How we'd approach a Benalmádena search

Decide the strategy first — income, lifestyle, or hybrid — because it points straight at a district. Then look at live stock with that lens. Browse what's currently on our books on the Benalmádena apartments page, read the wider case on our Benalmádena homepage, and brief the desk for a shortlist drawn across whichever district fits.

Methodology note

Where this piece cites public data, the source is one of: the portal asking-price series, the Registradores de la Propiedad's Estadística Registral Inmobiliaria, Banco de España's Índice de Precios de Vivienda, or INE's housing series. Province-level data (foreign-buyer share, transaction counts) is not published by municipality and is flagged as such. District-level reads are our own observations across our curated portfolio and are acknowledged as observational. Confirm current figures against live data before acting.

Frequently asked

What does an apartment cost per square metre here in 2026? Portal data through mid-2025 put the municipal asking-price average around €3,900–€4,000 per square metre, with strong annual growth — but that's a whole-town asking average; districts and achieved prices vary. Confirm against live data.
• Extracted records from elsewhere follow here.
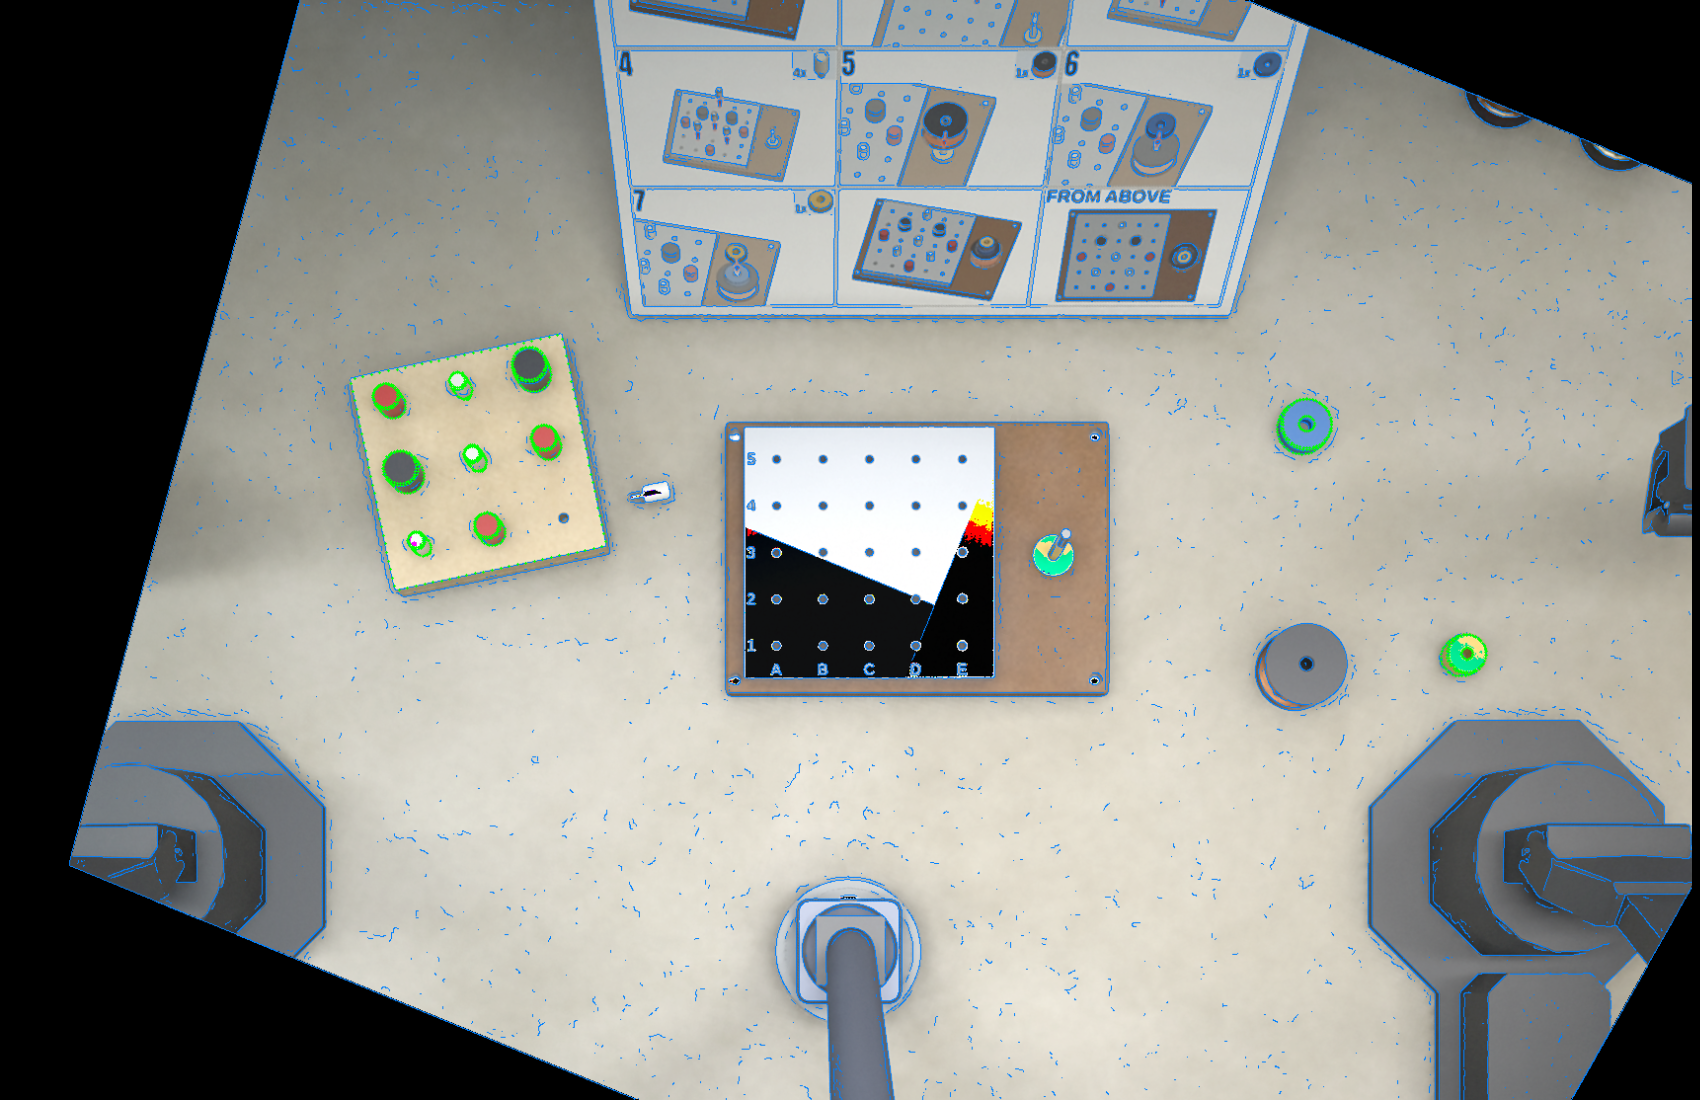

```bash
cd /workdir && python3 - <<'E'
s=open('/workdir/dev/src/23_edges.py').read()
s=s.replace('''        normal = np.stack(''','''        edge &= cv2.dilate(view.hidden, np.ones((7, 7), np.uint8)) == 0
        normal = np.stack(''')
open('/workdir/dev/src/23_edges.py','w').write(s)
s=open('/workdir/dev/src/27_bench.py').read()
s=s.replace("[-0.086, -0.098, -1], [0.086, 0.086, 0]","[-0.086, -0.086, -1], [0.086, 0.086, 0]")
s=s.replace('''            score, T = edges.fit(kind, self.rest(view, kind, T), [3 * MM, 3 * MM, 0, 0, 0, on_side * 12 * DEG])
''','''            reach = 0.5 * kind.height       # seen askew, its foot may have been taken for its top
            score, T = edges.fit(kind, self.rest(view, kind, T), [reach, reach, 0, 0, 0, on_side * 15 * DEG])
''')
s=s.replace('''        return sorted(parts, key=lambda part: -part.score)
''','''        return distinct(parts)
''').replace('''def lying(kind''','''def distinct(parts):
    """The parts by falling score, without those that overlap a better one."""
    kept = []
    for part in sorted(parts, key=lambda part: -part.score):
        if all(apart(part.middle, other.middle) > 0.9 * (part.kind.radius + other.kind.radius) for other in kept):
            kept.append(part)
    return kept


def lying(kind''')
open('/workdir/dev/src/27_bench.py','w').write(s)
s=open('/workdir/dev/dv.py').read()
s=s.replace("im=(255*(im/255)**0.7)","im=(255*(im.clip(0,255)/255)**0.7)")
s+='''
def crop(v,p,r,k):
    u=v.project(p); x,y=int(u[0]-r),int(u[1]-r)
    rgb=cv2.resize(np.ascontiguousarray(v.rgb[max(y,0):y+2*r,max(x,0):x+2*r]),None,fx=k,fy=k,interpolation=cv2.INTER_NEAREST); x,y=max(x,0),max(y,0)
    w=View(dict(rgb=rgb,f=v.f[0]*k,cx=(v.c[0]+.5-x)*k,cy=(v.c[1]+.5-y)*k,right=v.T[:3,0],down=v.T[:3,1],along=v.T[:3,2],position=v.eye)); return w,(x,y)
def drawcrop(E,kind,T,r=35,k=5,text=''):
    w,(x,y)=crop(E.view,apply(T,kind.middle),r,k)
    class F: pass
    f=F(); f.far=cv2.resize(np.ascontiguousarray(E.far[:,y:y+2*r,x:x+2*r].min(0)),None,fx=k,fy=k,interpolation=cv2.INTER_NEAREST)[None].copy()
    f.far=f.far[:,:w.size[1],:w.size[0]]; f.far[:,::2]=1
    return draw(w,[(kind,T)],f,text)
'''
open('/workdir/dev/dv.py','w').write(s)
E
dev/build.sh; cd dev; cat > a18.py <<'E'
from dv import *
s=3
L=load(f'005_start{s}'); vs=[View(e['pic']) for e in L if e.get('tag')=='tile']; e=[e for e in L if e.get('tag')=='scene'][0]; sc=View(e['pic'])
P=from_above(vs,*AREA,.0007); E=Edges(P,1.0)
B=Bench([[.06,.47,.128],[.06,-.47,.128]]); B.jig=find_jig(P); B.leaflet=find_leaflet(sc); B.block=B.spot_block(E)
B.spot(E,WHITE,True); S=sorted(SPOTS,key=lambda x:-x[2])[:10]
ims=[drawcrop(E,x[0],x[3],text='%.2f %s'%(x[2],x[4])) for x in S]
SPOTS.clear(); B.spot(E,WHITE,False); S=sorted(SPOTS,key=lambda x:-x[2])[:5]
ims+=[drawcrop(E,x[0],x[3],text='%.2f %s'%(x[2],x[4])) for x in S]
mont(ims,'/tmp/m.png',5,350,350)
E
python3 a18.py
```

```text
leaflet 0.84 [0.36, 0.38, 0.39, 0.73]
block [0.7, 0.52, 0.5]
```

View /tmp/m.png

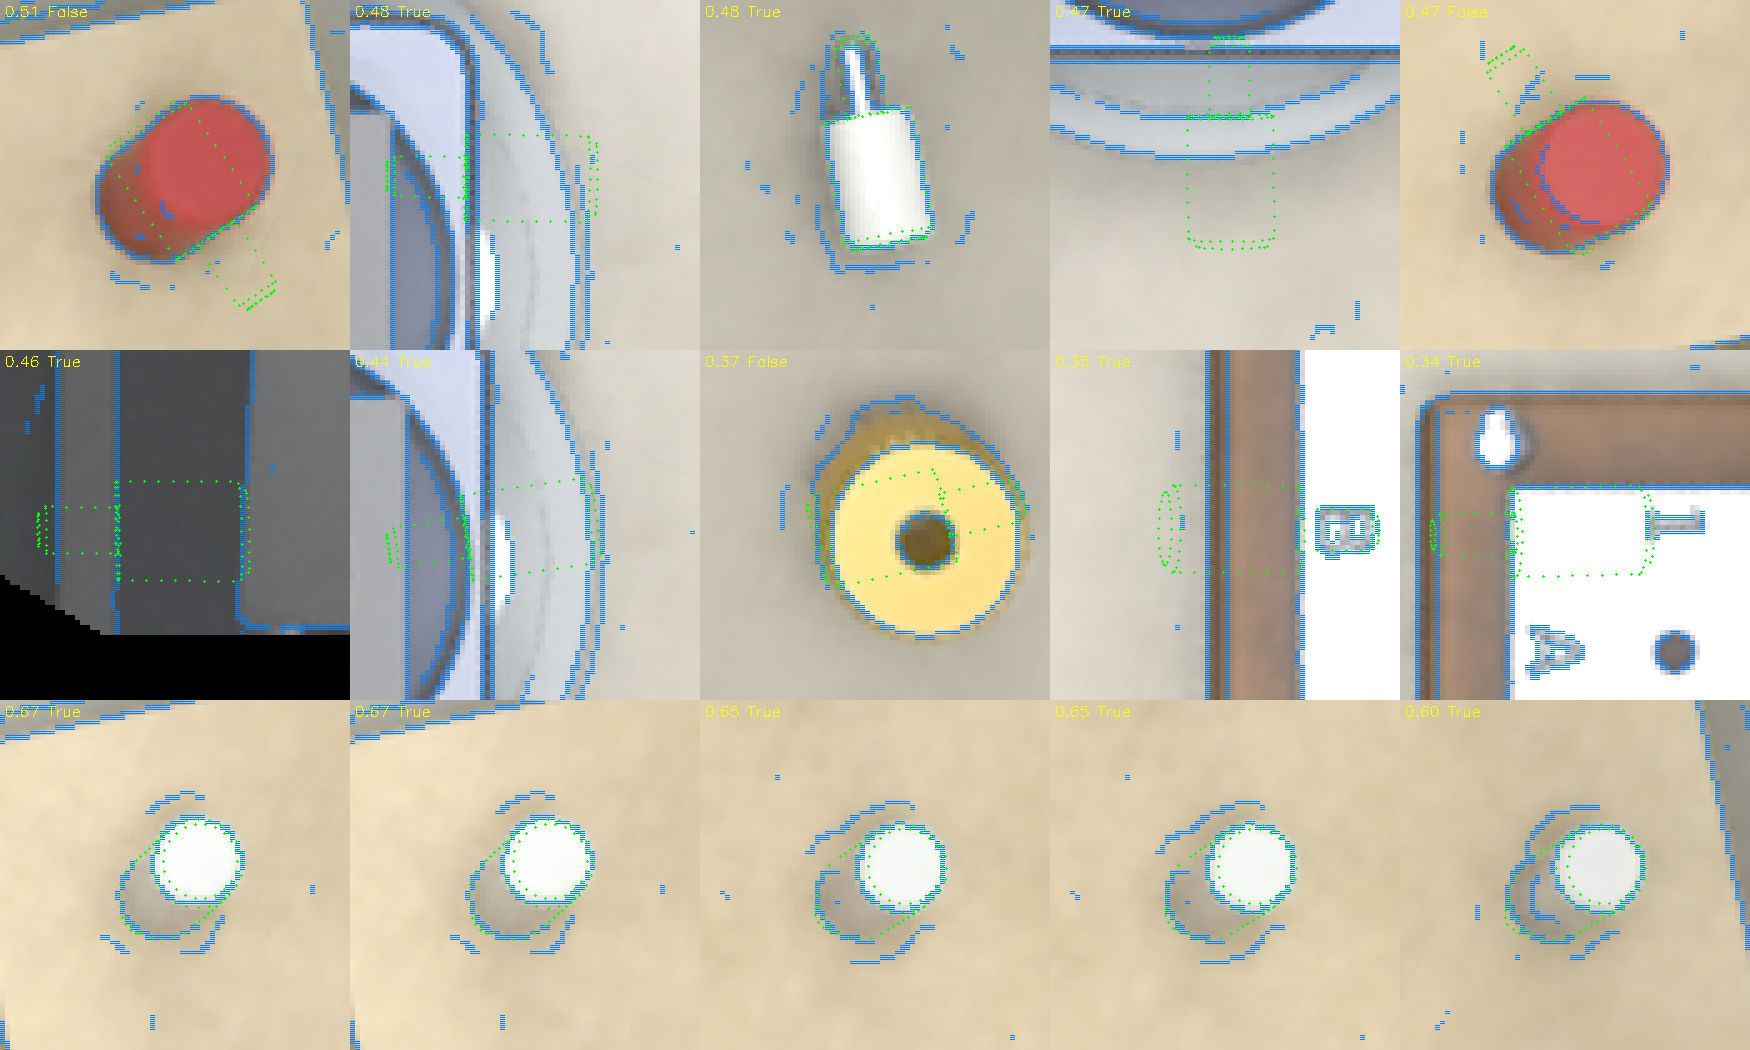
Which district is best for investment? The Costa and Puerto Marina for short-let yield at a premium; Arroyo de la Miel for year-round letting and value; the Pueblo for character at lower volume. The best district depends on the strategy.

Are prices still rising? Benalmádena ran among the firmer Costa markets through 2025 on published indices. We don't forecast, but the demand drivers — rail access, beachfront, a large international community — remain in place.